Bei der Bildschirmarbeit gibt es kaum etwas Nervigeres als lange Wartezeiten. Im großen Geschwindigkeitstest wurden die zwölf schnellsten Notebooks ermittelt. An der Spitze steht ein Apple-Gerät.
Hand aufs Herz: Ein Notebook, das jede Aktion mit einer Wartezeit garniert, treibt http://akkusmarkt.bravesites.com/ Nutzer zur Weißglut. Da bringt die tollste Ausstattung genauso wenig wie ein brillantes Display oder ein Akku mit viel Puste.

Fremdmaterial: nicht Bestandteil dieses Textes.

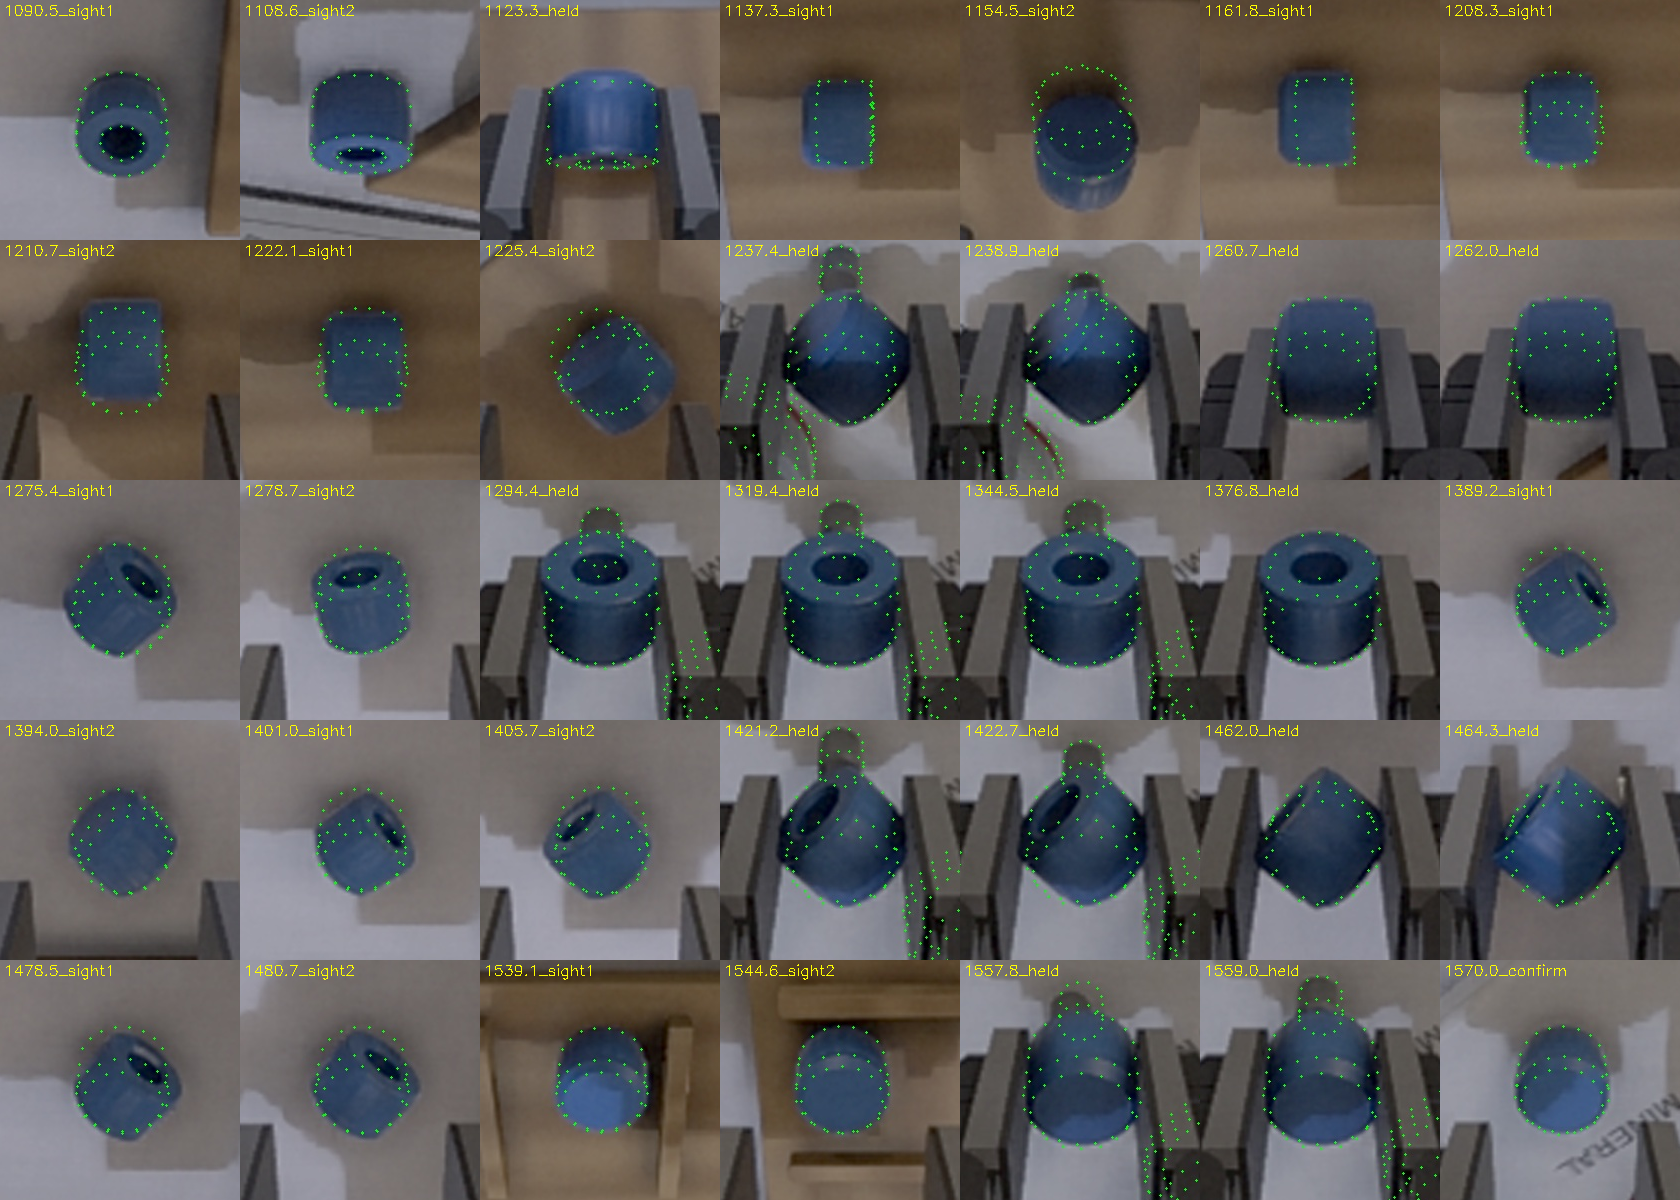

Deshalb hat die Redaktion in diesem Vergleich die Notebooks ermittelt, die in den letzten Tests das höchste Arbeitstempo ablieferten – und zwar in Prüfungen mit Internet- und Office-Anwendungen, mit aufwendigen Foto- und Video-Bearbeitungen und bei parallelen Festplatten- oder SSD-Zugriffen.

Das Triebwerk

Aber was muss ein Notebook eigentlich für ein hohes Arbeitstempo an Bord haben? Klar, ein schneller Prozessor ist Pflicht – möglichst ein Modell aus Intels Haswell- oder der aktuellen Broadwell-Reihe.

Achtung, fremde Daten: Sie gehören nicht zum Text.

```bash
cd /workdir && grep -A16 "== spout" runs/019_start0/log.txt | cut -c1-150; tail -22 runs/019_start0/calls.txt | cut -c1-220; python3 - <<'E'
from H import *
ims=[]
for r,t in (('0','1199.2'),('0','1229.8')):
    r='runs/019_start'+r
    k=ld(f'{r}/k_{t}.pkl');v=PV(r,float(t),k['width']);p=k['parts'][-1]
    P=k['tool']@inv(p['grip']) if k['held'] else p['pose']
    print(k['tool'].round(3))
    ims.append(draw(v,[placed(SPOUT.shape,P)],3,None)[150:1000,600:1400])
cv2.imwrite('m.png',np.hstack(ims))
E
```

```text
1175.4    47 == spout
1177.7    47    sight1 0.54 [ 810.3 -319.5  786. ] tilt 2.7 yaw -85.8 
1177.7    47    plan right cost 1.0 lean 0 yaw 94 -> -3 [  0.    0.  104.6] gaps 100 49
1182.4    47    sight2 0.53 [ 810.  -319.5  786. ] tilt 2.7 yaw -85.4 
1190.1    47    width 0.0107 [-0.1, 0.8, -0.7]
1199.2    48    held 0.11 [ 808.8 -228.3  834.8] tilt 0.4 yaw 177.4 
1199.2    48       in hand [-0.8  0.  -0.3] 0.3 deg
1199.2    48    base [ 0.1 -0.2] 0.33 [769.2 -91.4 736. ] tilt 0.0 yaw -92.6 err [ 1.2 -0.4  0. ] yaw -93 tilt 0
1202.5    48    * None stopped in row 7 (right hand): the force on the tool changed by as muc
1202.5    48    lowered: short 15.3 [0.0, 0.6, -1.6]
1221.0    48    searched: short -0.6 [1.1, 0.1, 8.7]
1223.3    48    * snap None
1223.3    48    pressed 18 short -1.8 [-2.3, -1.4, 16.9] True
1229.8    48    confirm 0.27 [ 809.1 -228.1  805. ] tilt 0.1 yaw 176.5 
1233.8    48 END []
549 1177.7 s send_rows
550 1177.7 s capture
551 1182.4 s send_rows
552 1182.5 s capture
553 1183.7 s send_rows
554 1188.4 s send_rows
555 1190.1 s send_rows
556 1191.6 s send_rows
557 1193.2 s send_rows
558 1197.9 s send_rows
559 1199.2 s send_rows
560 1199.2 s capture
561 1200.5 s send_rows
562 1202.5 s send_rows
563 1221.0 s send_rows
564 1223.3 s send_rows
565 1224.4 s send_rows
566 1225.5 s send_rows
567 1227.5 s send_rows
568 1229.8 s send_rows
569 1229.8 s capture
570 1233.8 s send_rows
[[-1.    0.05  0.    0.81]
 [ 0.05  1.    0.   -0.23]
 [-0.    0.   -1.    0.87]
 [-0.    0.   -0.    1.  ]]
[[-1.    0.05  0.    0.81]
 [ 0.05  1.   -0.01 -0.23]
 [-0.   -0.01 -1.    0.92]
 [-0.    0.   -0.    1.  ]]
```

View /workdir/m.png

Aber nicht irgend eine CPU: Für ordentlich Dampf sorgen nämlich nur Prozessoren der Core-i5- oder Core-i7-Reihe. Kunden sollten daher vor dem Kauf eines Notebooks genau hinschauen, welche CPU das Wunschgerät als Triebwerk verwendet.

http://www.akkusmarkt.com/dell-alienware-p08g-laptop-akku.html Akku Dell Alienware P08G

http://www.akkusmarkt.com/dell-inspiron-mini-1018-laptop-akku.html Akku Dell Inspiron Mini 1018

http://www.akkusmarkt.com/dell-inspiron-n4010-laptop-akku.html Akku Dell Inspiron N4010

http://www.akkusmarkt.com/dell-inspiron-15r-laptop-akku.html Akku Dell Inspiron 15R

http://www.akkusmarkt.com/dell-inspiron-m501r-laptop-akku.html Akku Dell Inspiron M501R



Eine hohe Taktfrequenz bringt nichts

Lassen Sie sich bloß nicht von hohen Taktfrequenz-Angaben in Prospekten blenden! Denn auch Einsteigermodelle wie Celeron-, Pentium- oder Core-i3-Prozessoren können ihre Recheneinheiten mit hohen Taktraten befeuern.

Aber viele günstige CPUs haben oft nur zwei Kerne und können dem Betriebssystem meist auch keine weiteren Recheneinheiten für eine bessere Aufgabenverteilung und ein damit höheres Arbeitstempo vorgaukeln ("Hyper Threading"-Technik fehlt). Zudem haben Einsteiger-CPUs für die schnelle Auslagerung von Daten meist einen derart knapp bemessenen Zwischenspeicher, dass der Prozessor ins Stottern gerät.